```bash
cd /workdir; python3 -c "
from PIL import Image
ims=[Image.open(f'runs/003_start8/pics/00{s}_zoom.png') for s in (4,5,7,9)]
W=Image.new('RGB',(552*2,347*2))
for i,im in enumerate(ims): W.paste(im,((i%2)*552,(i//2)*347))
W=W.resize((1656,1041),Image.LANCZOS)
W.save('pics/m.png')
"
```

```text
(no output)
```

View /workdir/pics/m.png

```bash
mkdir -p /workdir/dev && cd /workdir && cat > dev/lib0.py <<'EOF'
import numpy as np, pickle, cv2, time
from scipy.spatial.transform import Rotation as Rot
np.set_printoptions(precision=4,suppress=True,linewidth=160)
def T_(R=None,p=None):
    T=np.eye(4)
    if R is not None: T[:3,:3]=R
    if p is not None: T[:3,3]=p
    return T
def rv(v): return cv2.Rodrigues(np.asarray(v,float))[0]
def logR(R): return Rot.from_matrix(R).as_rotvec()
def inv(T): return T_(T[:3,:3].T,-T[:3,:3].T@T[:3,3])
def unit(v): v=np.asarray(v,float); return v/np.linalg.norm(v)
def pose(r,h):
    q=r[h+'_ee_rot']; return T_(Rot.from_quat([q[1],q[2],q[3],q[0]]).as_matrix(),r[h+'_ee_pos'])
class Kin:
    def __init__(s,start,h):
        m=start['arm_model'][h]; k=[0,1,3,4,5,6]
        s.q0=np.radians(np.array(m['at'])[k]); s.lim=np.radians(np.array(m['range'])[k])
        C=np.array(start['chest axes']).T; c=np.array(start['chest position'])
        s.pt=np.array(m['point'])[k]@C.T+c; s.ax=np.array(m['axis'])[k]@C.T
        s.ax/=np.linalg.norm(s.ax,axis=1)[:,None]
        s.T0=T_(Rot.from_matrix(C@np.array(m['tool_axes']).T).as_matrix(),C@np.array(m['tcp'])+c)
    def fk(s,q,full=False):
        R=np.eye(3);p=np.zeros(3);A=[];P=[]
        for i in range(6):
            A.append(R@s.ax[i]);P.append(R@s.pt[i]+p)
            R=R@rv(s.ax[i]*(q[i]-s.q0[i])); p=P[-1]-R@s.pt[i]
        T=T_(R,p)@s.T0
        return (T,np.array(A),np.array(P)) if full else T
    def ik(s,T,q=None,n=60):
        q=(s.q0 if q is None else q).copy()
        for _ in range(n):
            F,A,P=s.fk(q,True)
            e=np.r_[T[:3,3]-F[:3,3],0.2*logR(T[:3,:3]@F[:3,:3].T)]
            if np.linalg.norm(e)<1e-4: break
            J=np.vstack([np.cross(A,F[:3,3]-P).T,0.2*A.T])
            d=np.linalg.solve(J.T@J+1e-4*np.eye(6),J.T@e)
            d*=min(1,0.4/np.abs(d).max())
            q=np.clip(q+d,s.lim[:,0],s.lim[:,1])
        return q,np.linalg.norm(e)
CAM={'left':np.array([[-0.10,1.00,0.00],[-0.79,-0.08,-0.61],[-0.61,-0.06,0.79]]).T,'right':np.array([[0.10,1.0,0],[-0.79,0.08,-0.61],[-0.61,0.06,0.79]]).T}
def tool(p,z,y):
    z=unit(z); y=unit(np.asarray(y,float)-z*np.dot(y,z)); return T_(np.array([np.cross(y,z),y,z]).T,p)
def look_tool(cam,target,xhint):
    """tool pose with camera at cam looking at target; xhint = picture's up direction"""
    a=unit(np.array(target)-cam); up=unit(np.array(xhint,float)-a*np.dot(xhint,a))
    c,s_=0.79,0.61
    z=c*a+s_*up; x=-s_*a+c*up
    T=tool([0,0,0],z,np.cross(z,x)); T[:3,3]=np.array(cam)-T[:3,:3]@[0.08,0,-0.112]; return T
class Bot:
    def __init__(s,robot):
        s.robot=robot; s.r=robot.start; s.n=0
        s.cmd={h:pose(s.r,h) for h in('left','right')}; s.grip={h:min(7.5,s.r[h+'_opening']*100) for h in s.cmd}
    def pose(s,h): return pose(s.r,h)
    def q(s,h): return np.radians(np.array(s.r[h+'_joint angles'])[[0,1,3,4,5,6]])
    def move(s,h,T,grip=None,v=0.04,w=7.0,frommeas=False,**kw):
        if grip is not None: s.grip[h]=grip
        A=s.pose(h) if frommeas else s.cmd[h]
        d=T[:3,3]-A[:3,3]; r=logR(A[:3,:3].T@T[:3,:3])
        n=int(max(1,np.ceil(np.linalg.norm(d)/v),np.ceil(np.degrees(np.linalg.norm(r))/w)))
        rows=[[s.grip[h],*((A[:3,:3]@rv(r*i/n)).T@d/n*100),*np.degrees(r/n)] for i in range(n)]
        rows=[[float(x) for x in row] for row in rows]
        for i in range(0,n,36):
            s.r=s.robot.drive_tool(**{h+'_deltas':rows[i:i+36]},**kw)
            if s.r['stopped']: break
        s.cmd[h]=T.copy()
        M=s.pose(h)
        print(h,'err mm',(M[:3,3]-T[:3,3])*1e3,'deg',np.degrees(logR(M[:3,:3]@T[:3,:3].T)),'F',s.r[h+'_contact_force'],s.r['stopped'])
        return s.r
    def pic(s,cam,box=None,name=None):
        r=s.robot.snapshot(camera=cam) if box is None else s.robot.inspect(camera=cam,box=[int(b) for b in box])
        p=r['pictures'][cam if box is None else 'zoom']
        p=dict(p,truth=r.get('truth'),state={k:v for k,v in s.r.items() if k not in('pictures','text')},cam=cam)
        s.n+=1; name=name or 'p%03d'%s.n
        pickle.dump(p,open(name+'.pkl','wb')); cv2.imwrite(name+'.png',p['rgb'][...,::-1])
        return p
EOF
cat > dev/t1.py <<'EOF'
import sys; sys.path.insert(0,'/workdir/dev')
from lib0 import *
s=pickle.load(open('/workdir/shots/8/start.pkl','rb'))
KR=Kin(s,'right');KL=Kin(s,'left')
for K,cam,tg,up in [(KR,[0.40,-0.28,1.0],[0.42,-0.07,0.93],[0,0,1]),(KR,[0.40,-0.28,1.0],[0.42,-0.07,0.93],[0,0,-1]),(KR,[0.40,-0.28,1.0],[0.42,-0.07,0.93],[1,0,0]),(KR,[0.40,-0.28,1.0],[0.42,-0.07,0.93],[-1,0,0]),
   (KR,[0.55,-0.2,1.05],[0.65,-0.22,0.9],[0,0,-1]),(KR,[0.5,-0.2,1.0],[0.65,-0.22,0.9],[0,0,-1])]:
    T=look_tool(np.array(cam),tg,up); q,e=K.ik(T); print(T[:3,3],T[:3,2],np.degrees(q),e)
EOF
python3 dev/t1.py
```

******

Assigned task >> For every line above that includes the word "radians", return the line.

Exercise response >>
        s.q0=np.radians(np.array(m['at'])[k]); s.lim=np.radians(np.array(m['range'])[k])
    def q(s,h): return np.radians(np.array(s.r[h+'_joint angles'])[[0,1,3,4,5,6]])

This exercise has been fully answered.